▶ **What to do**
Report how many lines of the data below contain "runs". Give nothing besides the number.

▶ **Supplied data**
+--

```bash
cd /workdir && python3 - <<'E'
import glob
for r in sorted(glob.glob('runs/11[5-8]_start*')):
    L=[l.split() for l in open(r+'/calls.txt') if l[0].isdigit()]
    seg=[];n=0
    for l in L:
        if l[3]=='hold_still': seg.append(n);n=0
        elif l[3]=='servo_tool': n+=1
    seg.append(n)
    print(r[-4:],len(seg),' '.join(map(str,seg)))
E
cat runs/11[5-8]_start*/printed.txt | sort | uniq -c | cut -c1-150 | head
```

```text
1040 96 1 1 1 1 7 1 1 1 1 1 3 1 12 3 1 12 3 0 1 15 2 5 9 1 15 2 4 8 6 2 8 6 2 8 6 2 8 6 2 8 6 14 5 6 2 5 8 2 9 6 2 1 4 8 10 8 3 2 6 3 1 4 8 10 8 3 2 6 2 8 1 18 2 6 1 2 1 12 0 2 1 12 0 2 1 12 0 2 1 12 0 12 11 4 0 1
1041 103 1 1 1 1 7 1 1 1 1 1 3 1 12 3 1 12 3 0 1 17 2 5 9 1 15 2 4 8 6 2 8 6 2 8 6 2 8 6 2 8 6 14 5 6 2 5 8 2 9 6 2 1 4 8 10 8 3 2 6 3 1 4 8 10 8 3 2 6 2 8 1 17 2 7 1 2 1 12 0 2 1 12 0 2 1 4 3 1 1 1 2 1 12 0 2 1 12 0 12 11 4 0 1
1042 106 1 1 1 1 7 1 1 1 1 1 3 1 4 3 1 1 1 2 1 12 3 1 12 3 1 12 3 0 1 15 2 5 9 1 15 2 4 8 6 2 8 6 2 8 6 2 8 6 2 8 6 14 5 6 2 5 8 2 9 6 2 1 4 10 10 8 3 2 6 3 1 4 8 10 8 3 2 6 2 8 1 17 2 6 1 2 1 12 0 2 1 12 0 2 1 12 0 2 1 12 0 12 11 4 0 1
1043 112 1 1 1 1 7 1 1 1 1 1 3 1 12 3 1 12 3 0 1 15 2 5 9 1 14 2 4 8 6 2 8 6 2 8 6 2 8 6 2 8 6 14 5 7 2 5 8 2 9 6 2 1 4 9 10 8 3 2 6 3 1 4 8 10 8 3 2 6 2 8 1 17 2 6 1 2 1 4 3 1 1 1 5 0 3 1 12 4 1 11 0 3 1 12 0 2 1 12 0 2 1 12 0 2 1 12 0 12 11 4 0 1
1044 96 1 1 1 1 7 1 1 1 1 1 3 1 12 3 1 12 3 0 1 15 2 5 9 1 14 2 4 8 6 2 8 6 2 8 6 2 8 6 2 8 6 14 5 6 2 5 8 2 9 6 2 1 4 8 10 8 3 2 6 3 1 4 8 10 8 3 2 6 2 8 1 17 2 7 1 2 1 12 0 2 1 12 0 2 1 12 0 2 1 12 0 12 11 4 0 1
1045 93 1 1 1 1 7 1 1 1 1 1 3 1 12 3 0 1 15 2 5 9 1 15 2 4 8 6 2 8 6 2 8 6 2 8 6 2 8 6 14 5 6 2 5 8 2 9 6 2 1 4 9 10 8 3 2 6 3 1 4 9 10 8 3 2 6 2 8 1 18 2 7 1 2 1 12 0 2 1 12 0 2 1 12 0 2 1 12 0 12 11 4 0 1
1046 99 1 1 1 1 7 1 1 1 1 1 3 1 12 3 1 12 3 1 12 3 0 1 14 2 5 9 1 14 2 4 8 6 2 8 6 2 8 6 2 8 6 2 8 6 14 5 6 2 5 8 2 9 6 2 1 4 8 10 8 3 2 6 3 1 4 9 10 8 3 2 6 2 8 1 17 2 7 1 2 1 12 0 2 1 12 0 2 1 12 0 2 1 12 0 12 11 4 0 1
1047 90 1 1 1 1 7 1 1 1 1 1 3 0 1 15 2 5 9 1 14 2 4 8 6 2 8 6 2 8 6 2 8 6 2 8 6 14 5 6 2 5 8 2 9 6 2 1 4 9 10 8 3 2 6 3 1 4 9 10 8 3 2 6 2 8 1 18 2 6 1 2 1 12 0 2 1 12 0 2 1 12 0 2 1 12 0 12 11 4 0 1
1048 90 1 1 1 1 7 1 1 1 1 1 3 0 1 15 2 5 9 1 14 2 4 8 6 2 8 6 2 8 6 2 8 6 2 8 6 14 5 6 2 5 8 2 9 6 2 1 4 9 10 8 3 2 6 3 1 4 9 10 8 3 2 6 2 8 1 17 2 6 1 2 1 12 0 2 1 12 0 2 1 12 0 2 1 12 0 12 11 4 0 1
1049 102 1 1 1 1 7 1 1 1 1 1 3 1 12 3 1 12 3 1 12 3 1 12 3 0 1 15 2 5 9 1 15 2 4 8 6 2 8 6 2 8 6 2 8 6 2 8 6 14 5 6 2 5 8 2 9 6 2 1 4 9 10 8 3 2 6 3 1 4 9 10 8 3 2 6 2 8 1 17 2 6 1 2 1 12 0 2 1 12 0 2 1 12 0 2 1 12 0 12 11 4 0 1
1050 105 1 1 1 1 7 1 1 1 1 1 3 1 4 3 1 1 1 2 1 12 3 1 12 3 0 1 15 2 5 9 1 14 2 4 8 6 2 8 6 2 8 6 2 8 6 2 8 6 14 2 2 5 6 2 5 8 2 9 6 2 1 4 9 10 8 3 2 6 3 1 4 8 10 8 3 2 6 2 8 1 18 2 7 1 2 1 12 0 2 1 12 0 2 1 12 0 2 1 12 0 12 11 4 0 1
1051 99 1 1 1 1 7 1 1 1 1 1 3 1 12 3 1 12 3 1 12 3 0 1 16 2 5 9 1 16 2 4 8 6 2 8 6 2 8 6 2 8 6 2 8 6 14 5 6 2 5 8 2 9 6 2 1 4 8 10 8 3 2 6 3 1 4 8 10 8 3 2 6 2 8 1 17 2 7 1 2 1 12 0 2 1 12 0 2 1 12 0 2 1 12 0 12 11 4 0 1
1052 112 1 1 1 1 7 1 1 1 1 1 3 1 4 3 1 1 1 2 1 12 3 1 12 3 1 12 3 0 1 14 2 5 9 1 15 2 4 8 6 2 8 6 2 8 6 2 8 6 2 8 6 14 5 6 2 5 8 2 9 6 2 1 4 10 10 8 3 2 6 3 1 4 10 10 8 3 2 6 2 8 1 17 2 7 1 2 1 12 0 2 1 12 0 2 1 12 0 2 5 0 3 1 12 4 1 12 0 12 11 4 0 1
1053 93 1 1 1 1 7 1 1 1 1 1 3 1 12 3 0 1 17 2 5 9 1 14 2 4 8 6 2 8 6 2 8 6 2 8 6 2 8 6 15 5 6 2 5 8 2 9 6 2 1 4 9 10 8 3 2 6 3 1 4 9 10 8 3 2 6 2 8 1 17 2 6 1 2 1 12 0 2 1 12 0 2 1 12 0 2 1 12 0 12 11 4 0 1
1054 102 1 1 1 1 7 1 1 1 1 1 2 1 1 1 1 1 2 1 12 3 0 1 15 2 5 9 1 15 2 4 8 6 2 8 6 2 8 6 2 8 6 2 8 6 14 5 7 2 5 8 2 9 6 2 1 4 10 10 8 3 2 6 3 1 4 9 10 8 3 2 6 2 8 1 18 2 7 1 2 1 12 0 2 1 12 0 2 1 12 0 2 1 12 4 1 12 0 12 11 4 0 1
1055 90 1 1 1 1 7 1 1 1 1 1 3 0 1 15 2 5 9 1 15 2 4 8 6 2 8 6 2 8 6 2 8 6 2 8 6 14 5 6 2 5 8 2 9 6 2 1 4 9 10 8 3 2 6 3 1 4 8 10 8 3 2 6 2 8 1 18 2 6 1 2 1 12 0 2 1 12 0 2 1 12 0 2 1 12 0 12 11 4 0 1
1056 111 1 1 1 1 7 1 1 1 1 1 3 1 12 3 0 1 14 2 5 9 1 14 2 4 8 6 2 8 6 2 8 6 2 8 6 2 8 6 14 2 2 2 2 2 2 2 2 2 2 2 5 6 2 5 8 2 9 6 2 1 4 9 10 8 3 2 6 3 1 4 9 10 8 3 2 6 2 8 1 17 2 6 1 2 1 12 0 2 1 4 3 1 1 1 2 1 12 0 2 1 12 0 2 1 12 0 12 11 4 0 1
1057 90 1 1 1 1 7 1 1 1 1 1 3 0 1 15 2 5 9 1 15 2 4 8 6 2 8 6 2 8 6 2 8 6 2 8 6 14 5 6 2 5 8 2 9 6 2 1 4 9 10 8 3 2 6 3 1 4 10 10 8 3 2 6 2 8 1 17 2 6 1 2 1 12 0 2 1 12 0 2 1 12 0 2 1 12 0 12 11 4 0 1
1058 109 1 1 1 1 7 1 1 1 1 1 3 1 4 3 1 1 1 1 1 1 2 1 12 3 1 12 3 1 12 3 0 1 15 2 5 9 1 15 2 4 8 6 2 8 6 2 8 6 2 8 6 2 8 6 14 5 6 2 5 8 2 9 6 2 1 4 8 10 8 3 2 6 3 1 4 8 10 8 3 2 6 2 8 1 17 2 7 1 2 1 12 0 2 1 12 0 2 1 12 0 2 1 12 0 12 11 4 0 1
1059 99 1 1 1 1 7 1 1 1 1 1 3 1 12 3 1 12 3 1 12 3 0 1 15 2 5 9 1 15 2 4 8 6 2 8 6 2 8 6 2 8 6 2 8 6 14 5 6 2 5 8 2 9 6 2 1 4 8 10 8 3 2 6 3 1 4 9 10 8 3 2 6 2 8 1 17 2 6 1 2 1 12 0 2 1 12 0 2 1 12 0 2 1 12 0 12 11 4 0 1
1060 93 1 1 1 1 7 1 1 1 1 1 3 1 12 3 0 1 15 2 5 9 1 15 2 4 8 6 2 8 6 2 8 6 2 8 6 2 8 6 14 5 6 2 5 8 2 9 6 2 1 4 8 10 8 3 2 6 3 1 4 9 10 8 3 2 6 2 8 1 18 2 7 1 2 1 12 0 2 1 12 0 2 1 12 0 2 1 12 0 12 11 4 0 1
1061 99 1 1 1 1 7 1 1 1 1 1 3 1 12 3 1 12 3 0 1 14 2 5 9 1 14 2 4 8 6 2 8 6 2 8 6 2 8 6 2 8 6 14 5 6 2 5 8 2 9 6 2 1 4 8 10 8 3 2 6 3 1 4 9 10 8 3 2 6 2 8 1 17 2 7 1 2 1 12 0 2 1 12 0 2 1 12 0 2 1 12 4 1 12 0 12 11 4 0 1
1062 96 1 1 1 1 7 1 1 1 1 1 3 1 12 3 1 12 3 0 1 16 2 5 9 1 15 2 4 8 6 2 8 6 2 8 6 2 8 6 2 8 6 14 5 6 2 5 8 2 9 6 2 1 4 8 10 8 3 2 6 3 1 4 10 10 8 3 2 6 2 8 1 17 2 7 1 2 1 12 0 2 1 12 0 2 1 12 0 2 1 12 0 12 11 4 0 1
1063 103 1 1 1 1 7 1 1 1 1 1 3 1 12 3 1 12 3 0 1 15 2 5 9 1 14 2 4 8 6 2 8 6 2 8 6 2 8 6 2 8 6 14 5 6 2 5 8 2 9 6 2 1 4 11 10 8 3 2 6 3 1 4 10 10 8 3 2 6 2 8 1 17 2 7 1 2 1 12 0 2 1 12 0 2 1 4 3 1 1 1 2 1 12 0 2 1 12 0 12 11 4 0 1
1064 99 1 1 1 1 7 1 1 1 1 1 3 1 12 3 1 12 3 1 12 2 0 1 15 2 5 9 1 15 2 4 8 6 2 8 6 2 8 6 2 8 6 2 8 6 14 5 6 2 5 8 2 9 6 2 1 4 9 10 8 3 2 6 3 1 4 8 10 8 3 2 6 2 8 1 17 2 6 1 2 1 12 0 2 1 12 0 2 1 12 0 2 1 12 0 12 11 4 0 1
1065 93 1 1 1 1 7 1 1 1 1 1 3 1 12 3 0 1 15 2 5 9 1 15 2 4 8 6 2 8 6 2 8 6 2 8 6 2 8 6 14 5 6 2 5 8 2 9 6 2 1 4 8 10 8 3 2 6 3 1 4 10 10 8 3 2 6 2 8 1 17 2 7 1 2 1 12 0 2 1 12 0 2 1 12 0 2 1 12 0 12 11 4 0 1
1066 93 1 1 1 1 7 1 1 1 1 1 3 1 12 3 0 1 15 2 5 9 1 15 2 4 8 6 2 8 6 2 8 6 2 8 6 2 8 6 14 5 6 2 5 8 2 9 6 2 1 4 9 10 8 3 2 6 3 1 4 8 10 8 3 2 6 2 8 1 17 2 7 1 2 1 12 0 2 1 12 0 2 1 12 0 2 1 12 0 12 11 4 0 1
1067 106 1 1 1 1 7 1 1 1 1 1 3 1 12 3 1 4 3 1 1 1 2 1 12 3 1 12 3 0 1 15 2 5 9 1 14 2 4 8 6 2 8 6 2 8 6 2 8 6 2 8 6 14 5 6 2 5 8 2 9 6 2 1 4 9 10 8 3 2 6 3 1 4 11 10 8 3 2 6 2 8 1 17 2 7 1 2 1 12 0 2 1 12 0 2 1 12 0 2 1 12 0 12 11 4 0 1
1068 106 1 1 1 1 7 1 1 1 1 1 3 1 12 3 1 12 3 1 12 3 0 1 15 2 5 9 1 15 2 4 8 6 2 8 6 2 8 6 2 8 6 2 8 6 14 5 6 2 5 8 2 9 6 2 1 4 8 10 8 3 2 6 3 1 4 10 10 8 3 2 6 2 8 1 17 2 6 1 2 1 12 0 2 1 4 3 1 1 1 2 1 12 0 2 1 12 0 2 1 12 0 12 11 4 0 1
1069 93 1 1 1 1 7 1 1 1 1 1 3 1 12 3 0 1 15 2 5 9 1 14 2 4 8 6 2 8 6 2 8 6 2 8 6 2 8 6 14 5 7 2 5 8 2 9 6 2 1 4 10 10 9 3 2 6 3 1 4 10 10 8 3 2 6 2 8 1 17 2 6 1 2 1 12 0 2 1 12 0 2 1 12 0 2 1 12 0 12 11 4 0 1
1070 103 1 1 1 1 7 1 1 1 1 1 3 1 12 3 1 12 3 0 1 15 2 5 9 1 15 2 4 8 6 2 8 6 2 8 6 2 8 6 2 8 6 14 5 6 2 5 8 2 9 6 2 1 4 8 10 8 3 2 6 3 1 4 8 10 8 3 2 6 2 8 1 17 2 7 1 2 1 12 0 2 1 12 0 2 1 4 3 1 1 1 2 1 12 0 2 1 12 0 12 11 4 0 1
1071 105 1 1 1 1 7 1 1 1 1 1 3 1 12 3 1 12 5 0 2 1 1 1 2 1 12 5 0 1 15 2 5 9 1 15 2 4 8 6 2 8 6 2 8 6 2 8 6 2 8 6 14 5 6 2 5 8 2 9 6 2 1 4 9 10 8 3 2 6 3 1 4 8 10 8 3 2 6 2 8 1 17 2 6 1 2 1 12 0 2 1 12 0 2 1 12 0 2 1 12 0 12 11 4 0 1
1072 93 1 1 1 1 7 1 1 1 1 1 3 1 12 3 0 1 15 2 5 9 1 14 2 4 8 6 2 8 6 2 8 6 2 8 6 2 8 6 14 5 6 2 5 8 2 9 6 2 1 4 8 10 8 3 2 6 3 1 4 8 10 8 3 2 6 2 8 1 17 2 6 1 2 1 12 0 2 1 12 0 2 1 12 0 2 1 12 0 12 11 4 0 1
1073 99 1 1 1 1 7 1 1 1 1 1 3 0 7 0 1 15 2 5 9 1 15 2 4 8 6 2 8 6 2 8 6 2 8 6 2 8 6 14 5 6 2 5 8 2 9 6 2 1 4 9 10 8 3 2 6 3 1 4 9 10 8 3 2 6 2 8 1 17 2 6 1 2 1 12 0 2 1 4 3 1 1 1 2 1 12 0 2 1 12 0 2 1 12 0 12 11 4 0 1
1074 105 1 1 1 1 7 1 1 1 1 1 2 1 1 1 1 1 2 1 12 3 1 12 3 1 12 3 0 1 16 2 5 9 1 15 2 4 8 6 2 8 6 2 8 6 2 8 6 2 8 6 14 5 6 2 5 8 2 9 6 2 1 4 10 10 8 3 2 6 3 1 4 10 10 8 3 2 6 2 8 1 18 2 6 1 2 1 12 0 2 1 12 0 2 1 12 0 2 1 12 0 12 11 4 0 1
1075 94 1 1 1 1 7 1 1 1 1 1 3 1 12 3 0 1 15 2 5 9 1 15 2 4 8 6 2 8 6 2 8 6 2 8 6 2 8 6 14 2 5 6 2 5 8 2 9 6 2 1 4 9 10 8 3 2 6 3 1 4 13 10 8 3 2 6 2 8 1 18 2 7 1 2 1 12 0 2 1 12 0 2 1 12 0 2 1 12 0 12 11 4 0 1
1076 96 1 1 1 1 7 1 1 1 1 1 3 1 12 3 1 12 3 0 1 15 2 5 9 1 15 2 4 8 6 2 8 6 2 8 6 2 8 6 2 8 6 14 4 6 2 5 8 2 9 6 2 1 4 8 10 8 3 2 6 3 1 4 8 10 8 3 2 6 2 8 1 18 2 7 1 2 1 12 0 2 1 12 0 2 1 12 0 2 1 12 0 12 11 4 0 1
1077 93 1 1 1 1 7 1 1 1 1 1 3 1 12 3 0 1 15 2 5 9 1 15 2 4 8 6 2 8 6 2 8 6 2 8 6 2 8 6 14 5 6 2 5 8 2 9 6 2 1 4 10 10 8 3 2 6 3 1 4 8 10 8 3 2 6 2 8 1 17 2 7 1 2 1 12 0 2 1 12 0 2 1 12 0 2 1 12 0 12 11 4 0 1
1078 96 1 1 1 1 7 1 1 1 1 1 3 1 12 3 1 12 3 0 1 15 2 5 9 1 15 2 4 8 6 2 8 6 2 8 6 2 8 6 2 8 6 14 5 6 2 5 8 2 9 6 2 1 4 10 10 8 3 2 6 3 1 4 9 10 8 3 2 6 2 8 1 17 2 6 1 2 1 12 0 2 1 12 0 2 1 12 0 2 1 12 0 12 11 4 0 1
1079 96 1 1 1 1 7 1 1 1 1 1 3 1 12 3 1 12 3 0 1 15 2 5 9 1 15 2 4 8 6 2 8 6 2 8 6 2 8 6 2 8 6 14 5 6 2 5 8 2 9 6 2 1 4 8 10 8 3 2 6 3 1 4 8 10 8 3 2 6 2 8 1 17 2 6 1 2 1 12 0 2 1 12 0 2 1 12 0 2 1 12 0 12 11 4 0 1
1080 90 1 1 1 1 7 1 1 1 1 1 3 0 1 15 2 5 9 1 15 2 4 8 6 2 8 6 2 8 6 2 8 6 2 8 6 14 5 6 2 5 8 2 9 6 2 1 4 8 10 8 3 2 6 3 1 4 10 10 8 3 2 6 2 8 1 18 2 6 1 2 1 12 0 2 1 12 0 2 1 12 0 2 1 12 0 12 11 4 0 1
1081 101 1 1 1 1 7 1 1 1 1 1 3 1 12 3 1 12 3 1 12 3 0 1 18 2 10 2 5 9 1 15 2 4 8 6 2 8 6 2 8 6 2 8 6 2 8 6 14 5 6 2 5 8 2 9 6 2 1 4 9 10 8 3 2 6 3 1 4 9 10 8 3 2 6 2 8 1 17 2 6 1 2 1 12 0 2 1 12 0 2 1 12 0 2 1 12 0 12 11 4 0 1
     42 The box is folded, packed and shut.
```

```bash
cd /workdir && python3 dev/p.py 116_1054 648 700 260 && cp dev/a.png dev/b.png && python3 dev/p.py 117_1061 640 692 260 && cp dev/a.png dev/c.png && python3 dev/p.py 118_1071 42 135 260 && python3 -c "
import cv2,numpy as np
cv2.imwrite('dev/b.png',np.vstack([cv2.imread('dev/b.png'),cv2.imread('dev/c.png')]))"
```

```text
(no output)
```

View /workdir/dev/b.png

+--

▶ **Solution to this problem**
2